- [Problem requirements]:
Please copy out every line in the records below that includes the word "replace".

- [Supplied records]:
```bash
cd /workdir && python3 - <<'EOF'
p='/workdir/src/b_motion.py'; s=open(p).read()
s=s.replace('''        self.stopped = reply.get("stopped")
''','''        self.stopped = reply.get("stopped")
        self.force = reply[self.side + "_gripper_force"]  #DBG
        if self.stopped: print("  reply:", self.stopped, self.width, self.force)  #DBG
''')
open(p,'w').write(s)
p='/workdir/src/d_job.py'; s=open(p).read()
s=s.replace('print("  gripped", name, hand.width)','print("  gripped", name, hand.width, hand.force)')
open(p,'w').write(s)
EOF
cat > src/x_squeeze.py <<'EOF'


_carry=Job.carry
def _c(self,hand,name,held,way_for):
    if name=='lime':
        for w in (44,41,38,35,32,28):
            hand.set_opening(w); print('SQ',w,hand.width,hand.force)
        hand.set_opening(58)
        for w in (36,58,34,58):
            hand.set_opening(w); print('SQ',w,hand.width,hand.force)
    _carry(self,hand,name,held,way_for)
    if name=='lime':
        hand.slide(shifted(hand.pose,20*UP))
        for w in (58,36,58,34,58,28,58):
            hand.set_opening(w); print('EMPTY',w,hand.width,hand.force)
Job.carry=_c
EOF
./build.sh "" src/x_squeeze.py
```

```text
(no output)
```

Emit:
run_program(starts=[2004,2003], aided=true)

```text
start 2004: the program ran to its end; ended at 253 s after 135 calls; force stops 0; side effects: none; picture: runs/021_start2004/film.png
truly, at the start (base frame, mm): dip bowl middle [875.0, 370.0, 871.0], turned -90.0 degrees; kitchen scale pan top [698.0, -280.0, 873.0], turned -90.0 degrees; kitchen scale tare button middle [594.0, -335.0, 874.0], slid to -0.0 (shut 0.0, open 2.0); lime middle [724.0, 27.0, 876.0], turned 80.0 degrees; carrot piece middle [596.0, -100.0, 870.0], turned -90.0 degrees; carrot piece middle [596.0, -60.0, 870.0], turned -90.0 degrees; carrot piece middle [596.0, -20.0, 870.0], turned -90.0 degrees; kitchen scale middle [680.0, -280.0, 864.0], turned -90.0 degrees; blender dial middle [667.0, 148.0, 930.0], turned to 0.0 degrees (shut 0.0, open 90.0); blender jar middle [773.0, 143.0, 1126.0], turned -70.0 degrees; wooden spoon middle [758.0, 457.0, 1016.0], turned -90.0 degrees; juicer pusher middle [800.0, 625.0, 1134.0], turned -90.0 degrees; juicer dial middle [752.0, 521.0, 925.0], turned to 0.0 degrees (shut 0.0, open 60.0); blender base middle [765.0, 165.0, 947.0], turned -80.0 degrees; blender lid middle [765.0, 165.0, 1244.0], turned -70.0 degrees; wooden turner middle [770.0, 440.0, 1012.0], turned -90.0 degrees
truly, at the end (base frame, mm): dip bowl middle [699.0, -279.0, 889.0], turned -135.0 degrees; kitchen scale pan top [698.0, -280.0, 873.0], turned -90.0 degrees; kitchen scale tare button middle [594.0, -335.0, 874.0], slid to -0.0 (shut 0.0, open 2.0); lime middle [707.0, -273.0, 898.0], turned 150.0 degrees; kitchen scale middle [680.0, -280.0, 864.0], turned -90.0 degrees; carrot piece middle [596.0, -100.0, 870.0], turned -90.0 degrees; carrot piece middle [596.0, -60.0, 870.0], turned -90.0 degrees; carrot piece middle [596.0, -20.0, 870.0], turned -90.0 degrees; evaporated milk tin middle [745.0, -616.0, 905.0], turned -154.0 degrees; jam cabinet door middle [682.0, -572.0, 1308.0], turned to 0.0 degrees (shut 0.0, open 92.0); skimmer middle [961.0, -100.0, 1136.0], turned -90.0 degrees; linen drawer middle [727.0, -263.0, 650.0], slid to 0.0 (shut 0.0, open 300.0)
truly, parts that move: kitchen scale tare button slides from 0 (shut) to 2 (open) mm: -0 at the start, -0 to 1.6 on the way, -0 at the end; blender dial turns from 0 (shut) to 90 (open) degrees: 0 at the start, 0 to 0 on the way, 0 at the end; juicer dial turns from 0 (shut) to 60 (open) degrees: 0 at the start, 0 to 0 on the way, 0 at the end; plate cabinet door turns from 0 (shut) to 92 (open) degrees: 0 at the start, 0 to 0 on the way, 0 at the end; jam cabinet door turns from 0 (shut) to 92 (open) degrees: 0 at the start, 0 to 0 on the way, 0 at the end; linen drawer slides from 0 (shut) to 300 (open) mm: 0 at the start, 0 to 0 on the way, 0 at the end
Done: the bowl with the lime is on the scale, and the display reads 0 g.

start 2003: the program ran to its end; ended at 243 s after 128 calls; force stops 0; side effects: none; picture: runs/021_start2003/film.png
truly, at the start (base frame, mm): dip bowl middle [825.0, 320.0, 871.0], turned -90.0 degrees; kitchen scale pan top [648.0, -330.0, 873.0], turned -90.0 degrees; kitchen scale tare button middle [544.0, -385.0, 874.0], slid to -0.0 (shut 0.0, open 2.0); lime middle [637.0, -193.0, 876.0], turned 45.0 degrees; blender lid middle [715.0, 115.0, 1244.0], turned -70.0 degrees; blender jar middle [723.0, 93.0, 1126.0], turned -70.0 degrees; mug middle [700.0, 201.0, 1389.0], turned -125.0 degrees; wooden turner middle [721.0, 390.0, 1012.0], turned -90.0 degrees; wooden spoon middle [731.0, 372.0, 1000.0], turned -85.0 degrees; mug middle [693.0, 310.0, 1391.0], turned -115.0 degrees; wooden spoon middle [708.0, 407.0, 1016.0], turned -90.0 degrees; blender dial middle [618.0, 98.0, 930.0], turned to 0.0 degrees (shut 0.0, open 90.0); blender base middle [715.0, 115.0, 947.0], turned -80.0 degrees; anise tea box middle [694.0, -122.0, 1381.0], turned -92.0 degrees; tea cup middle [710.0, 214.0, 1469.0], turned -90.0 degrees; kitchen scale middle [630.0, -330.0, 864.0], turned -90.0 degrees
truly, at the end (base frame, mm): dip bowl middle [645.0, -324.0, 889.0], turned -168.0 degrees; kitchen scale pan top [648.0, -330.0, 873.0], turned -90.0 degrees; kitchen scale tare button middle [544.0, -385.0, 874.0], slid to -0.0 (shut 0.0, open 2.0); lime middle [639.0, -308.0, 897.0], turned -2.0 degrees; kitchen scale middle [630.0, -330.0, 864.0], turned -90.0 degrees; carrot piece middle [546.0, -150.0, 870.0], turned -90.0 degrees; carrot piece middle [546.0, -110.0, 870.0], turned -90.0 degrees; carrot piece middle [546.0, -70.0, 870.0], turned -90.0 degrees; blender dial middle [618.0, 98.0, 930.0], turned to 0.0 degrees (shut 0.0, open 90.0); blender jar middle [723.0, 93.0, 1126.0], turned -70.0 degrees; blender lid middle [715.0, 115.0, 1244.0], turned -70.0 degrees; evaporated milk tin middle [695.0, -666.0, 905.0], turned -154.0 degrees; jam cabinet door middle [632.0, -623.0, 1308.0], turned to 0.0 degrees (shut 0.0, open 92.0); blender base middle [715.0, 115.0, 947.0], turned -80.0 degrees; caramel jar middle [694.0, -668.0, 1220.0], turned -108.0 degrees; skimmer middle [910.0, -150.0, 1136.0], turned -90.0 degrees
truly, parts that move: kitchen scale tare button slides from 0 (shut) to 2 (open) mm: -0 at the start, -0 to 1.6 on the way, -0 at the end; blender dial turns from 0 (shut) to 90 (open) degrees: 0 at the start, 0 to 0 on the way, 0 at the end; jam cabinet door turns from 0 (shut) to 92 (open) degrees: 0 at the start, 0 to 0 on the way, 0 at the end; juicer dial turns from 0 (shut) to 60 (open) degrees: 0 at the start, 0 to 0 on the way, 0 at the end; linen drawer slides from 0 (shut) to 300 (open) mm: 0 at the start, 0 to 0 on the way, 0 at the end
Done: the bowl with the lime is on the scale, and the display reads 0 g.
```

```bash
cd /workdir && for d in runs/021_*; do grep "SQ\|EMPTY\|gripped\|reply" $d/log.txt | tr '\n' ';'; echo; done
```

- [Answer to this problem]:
s=s.replace('''        self.stopped = reply.get("stopped")
s=s.replace('print("  gripped", name, hand.width)','print("  gripped", name, hand.width, hand.force)')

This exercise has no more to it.